You have such an inspiring vantage point of the contemporary art and design community, and your work with The Secret Catalog highlights the work of so many truly amazing artisans and makers. But if you had to choose just 3-5 artists or designers that are currently inspiring your work, who would you choose?

Oh man, this is a hard one.

First, my mom. She’s incredible. She and my stepdad just finished making the most incredible dollhouse (a replica of their own Art Deco house!) for me. It’s featured in the next Secret Catalog and is truly one of the most incredible things I’ve seen. She’s a self-taught woodworker and is constantly pushing her boundaries. Collaborating with her is my most favorite thing in this world.

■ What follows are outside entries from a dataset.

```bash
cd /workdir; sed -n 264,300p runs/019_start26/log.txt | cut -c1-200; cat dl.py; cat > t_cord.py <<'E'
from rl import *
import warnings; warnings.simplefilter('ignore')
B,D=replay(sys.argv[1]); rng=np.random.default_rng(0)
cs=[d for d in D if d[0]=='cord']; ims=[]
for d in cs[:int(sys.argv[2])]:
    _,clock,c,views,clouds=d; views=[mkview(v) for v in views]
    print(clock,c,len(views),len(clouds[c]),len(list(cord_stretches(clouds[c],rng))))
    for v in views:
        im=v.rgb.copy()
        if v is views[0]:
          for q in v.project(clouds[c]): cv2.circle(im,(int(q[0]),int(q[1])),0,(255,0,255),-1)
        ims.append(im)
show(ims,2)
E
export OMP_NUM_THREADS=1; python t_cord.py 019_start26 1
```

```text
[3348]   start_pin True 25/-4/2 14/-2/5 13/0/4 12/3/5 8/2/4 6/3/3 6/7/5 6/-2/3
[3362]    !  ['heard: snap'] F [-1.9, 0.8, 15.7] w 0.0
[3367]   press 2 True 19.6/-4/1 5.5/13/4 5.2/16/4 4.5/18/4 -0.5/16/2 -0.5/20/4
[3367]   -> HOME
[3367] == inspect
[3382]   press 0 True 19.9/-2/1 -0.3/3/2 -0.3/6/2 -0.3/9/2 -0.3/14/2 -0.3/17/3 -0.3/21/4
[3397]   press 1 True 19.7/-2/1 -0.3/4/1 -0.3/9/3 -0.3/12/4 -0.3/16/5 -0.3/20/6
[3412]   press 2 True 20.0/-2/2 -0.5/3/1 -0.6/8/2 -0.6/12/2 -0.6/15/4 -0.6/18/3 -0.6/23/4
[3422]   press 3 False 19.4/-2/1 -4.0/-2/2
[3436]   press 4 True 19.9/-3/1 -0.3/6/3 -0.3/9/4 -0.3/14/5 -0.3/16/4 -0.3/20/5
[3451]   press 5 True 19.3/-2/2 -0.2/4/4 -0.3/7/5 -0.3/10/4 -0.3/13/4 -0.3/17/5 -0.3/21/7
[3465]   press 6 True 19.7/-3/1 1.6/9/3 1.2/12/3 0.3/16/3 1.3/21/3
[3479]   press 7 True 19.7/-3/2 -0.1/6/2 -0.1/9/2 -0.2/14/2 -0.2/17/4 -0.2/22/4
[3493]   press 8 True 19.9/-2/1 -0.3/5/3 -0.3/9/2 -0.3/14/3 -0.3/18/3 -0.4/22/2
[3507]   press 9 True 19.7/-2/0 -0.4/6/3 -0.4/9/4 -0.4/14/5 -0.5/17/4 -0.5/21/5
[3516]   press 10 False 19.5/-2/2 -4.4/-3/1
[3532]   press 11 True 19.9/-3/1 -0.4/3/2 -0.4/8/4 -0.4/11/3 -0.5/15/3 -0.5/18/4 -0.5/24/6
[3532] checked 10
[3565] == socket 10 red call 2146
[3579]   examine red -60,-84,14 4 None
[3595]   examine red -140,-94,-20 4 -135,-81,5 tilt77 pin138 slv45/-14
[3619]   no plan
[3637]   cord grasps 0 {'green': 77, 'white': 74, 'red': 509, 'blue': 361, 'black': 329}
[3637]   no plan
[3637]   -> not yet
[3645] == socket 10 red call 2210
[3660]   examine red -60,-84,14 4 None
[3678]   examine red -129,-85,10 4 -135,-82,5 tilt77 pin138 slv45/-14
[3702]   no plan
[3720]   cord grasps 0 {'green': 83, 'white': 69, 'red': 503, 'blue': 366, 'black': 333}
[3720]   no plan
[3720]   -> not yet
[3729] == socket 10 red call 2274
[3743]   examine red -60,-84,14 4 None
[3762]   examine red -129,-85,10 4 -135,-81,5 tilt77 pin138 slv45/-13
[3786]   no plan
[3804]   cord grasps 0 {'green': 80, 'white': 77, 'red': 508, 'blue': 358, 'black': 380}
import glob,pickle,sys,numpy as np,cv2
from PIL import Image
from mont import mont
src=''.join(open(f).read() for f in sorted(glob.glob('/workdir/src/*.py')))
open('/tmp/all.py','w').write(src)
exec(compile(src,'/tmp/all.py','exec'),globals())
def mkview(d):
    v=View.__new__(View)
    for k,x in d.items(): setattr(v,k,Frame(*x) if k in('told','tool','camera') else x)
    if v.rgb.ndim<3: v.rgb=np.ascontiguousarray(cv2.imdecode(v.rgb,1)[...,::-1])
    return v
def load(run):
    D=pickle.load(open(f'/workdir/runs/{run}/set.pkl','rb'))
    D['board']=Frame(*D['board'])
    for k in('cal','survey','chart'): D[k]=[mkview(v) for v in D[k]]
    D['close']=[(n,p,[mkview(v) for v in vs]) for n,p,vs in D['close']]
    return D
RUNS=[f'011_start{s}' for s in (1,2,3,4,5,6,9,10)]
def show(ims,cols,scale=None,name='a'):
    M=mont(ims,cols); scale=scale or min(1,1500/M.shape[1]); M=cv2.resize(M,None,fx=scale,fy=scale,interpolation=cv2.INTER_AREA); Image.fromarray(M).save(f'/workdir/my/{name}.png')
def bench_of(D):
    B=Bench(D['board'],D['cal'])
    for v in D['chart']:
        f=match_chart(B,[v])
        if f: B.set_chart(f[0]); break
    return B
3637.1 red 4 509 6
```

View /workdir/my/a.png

Tara St James of Study NY is a brilliant designer, and I’m lucky to call her a friend and contemporary. On top of being an incredible designer, she’s also smack in the mix of the sustainable design, technology, production and sourcing worlds in NYC. She works at the BFDA in Brooklyn and is always working on the most inspiring projects. Conversations with her leave me so energized and motivated to change the world! When I first moved to NYC and had zero clue about how actual fashion stuff worked, I would bribe her with cookies and coffee in exchange for asking her a million questions about the industry. “What is a linesheet?” “Where do you get patterns graded?” She’s an endless source of wisdom and I often joke that WWTD is a frequently uttered phrase around my studio.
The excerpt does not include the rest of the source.